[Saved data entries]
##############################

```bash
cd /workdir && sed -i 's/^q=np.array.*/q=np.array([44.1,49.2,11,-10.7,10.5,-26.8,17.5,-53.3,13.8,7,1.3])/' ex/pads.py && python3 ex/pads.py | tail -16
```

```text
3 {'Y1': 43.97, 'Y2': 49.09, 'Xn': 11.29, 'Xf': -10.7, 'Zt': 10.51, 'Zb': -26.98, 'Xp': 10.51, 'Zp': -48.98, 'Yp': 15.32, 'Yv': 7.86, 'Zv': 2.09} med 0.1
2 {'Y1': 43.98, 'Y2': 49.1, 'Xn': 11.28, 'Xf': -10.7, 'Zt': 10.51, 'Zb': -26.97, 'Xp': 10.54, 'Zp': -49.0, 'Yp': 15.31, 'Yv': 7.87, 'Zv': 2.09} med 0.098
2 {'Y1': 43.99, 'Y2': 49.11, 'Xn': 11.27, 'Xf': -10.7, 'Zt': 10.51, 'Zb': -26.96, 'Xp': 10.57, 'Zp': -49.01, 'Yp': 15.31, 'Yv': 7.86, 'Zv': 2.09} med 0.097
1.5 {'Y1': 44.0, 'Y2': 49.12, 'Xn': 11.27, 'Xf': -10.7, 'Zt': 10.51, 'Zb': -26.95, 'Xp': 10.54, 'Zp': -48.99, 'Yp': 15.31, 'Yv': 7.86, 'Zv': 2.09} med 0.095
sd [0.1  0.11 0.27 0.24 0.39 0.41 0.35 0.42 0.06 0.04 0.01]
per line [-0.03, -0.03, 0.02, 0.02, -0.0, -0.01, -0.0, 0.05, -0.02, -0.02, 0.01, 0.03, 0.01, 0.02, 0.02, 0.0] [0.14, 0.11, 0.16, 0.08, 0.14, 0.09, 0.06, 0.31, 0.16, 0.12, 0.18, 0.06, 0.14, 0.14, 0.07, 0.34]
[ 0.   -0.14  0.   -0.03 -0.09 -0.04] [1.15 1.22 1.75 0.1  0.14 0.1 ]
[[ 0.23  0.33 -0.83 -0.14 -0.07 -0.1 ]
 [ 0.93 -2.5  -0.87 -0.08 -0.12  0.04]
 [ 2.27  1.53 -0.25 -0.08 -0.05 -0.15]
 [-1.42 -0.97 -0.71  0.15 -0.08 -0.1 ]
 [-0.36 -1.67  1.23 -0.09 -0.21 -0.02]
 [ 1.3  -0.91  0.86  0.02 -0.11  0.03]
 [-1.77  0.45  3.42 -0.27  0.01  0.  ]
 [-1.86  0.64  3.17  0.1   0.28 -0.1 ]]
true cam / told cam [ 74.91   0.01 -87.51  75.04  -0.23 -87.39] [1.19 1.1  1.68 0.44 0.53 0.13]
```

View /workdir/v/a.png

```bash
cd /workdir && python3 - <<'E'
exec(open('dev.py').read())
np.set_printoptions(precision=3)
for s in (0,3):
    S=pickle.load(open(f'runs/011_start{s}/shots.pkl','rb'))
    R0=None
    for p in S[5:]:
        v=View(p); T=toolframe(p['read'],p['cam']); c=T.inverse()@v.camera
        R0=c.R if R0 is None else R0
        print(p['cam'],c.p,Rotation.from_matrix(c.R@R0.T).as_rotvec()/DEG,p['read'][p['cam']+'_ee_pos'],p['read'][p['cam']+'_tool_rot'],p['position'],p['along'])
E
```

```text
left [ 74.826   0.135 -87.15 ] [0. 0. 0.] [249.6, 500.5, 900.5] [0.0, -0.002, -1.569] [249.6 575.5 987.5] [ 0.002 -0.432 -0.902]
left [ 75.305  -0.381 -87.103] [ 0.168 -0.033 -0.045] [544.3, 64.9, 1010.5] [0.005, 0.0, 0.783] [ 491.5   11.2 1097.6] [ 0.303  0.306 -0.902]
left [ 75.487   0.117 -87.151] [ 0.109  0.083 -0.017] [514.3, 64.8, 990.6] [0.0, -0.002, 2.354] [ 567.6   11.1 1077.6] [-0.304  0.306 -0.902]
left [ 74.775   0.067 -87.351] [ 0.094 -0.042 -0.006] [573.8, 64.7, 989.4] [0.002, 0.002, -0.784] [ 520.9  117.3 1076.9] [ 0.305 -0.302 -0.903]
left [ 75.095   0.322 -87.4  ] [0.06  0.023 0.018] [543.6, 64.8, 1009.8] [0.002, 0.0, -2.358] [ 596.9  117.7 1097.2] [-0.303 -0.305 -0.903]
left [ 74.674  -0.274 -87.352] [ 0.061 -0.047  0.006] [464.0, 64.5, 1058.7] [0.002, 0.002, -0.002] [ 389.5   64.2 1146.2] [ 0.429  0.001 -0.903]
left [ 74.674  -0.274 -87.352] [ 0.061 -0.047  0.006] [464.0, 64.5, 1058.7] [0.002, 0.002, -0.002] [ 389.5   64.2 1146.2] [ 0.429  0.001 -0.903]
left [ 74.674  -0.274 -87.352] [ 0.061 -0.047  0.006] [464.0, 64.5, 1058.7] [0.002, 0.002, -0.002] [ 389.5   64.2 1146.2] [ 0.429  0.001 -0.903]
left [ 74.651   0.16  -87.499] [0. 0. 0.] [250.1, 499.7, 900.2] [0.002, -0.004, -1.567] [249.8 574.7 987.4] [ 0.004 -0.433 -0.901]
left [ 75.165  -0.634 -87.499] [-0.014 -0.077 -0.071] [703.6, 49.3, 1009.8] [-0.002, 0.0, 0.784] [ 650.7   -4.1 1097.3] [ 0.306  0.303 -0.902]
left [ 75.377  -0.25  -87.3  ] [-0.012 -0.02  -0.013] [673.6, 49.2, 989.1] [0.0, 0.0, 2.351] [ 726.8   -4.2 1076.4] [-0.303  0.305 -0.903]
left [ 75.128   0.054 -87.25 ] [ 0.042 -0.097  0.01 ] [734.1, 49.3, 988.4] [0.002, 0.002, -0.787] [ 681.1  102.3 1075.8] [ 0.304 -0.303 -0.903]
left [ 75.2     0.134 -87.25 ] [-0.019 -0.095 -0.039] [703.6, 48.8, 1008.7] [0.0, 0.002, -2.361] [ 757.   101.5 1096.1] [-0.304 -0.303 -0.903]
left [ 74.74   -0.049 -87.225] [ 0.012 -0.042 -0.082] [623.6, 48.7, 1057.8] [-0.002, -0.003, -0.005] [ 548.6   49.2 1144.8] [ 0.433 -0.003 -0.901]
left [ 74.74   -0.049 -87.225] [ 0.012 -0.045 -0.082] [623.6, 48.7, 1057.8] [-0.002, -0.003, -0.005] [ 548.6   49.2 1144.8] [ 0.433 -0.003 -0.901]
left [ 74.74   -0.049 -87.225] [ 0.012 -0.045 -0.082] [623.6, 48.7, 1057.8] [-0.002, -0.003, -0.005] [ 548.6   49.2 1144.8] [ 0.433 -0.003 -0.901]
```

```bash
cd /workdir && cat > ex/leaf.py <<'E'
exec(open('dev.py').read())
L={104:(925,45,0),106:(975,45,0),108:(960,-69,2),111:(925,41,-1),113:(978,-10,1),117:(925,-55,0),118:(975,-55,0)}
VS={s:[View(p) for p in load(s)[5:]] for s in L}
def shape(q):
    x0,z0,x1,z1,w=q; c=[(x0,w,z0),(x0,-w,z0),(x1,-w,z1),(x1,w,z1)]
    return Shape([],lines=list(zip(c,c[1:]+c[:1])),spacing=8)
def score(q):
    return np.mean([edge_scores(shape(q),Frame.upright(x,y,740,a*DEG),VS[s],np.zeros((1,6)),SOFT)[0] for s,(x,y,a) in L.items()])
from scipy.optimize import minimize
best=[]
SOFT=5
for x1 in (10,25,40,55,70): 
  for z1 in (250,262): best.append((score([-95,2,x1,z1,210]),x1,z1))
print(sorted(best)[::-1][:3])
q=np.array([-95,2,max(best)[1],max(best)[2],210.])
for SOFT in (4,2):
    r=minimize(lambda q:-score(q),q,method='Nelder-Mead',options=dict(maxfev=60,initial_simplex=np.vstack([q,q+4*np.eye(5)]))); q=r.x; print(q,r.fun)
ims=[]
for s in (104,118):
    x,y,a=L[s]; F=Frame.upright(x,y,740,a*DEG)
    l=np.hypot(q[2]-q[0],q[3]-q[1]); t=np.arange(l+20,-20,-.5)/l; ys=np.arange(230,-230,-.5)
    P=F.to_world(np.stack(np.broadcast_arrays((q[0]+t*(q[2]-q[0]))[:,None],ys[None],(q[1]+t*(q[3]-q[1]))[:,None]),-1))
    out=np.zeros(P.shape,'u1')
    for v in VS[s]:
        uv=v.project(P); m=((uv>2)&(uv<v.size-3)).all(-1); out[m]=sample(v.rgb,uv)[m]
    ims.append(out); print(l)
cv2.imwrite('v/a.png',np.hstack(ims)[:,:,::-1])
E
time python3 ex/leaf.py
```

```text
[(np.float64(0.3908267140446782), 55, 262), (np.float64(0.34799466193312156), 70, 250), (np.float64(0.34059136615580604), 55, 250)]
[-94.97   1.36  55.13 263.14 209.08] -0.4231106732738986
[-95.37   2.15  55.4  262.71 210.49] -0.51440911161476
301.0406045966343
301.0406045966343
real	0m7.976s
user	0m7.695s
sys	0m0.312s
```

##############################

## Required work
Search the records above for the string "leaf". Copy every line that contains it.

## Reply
cd /workdir && cat > ex/leaf.py <<'E'
time python3 ex/leaf.py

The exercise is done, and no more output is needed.